Monday, Aug. 06, 1951

Echoes of a Lost World

MEMORIES AND PORTRAITS (217 pp.)--Ivan Bunin--Doubleday ($3).

Where are they now--the Russian intellectuals who sat at Tolstoy's feet (he encased them in square-toed boots), talked the hours away with Chekhov and listened to first-hand yarns about Dostoevsky and Gogol?

Ivan Bunin, poet, novelist and aristocrat, is one of the last of these echoes of the old Russia. He is 80, almost bedridden with asthma, and he lives out his last years of exile in a Paris flat, half-forgotten by the world since he received the Nobel Prize for literature in 1933. What he has to say now, in Memories and Portraits, does more than evoke the people and places of his own past.
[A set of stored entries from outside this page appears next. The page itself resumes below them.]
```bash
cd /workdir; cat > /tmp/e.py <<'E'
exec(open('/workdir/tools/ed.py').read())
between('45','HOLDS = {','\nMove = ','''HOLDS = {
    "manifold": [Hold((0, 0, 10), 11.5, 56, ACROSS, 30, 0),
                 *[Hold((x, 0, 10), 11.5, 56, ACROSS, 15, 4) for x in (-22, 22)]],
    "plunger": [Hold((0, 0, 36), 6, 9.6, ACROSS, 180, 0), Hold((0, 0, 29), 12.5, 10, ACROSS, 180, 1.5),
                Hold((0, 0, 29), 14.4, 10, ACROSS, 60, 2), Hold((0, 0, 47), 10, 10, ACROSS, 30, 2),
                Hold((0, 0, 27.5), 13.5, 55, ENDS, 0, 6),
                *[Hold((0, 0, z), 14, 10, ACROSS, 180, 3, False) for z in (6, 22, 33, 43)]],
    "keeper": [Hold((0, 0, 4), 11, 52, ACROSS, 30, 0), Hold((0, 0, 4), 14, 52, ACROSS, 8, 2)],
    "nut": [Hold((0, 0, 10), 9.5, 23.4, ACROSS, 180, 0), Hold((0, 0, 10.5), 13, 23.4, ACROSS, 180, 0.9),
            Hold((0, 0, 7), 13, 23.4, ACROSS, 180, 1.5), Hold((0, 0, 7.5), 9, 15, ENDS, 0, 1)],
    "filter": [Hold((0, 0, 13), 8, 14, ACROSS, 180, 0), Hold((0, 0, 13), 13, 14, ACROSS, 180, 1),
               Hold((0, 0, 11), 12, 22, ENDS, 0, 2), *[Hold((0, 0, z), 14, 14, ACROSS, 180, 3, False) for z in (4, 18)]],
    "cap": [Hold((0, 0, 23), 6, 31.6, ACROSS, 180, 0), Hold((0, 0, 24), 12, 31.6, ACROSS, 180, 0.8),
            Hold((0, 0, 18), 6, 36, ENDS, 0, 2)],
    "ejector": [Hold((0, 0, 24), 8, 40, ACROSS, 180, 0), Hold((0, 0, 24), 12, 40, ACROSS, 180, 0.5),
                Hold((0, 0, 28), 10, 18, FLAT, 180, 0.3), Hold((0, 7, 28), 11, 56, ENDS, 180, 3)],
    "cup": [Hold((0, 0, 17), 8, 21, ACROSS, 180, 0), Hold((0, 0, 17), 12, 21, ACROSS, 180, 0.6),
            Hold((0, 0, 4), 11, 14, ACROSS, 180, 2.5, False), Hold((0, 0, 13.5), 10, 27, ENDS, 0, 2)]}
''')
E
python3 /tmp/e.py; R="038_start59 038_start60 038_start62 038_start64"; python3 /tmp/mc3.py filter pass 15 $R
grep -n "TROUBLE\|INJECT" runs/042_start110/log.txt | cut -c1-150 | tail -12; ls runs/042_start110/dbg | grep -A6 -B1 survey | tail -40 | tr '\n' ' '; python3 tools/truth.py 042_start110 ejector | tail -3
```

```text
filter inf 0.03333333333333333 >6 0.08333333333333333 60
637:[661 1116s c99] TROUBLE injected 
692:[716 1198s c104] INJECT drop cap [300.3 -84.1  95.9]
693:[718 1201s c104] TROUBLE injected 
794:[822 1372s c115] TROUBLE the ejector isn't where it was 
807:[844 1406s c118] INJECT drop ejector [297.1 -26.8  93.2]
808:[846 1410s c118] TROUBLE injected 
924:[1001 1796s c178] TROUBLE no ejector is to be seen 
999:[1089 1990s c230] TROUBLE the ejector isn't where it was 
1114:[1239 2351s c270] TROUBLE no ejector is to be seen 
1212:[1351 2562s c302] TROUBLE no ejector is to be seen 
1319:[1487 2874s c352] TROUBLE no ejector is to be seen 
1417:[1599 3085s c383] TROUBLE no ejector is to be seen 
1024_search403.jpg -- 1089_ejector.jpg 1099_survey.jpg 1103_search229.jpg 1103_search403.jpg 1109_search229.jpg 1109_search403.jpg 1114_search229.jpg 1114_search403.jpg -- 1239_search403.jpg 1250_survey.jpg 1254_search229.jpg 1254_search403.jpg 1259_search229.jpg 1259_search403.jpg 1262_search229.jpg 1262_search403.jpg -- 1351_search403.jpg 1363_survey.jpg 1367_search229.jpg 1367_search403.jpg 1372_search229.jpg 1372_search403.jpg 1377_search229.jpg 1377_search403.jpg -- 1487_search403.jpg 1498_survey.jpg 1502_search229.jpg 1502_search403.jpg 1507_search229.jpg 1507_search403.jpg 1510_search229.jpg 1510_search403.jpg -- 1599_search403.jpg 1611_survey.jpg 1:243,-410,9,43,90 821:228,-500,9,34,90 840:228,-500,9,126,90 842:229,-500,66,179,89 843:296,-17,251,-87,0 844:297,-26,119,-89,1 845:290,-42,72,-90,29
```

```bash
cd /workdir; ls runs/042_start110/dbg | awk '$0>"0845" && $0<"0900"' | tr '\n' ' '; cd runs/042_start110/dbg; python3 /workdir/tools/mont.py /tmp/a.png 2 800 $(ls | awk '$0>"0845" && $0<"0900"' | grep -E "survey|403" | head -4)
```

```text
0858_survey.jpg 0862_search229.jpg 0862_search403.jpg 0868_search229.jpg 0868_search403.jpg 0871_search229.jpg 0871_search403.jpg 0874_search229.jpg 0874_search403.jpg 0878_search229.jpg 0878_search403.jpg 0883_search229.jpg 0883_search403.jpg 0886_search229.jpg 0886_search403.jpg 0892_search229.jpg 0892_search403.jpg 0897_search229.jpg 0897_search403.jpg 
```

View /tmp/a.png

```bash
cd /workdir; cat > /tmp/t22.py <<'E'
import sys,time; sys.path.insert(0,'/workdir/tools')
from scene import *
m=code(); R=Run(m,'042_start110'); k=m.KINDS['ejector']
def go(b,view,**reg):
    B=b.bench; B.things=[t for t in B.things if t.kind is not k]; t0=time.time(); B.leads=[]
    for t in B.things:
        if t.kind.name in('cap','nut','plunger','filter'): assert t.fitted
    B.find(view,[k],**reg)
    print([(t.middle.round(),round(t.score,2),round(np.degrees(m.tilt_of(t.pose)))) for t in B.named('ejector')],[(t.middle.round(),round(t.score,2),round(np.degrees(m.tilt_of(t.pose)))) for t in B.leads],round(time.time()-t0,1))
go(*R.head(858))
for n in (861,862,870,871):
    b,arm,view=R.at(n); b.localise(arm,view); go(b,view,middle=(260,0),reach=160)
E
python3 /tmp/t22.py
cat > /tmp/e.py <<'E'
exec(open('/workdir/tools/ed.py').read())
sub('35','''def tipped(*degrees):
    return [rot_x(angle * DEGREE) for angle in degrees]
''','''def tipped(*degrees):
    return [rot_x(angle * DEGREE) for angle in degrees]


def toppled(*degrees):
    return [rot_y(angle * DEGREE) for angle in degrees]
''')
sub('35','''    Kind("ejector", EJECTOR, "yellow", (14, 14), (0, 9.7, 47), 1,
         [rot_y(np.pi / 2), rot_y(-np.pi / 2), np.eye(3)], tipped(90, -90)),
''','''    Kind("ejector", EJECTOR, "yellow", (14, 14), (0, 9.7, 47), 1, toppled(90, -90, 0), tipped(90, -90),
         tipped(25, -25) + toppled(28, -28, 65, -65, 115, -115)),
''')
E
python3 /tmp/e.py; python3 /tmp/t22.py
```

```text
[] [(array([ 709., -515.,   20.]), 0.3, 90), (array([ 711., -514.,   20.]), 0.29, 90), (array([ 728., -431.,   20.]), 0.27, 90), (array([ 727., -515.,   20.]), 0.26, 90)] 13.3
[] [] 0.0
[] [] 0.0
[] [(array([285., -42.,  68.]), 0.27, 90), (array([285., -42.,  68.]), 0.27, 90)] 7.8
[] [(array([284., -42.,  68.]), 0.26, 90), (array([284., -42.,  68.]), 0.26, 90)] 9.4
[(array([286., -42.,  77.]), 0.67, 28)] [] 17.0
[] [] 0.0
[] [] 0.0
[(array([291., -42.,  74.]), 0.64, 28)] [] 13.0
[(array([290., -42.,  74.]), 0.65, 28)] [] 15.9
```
Sometimes gently, sometimes tartly, it conveys the tragedy of a whole generation of intellectuals of good will.

"I Think, Vanusha . . ." Memories is brief; its range is long. Bunin was a worshipful youth when he ran over snowy fields with old Tolstoy and heard that vigorous sage (who had just lost a son) shouting defiantly to the winds: "There is no death, there is no death!" But with Chekhov, Bunin was more of an intimate contemporary. They conducted the sort of dialogue that used to make men of other nations scratch their heads in wonder at the odd Russian mind. "Do you like the sea?" Bunin asked. "Yes," said Chekhov. "Only it's so empty."

No man could be gayer than Chekhov in his gay moments, but his deeper, sadder convictions were never concealed for long. "For 25 years," he complained, "they tear a man to shreds, and then they come and present him with a quill pen made of aluminum." He had little faith in any triumph of human goodness. "In nature," he assured Bunin, "a repulsive caterpillar turns into a lovely butterfly. But with human beings it's the other way round . . ."

Feodor Chaliapin, the great basso, was a friend of a different stamp--one who devoured life with all the resources of his huge frame. As this was an expensive business, Chaliapin greatly resented being asked to give his services gratis. "Only little birds sing for nothing," he loved to say. But nothing pleased him more than to phone his friend, Pianist Rachmaninoff, and invite him to an all-night session of duets. One night when Chaliapin was in his cups, he fixed Bunin with a beady eye, and saying, "I think, Vanusha, that you are very tight indeed," humped him on to his back and carried him up five flights of stairs to bed.

"What a Pity that Kolya . . ." Such were Bunin's friends. His enemies were Russian writers who preferred a pampered life in the Soviet Union to weedy exile. One such was Maxim Gorky, who "walked lightly, toes first, with a certain slinking gracefulness typical, if I may say so, of thieves."

Bunin saw clearly that there was no common ground for supporters of the old and new regimes (he refused two Soviet invitations to return to Russia). But the most touching personal history in his book is that of the Prince of Oldenburg, a man too saintly and naive to realize this. "Oh, what nice, charming people you all are!" cried the good old simpleton after spending an evening chatting with revolutionaries. "And what a pity that Kolya never spent an evening like this! Everything, everything would have been different if you and he had come to know each other!"

But "Kolya," who was an old friend of the Prince, had long since been shot to death with his family in a cellar. He was better known as Czar Nicholas II.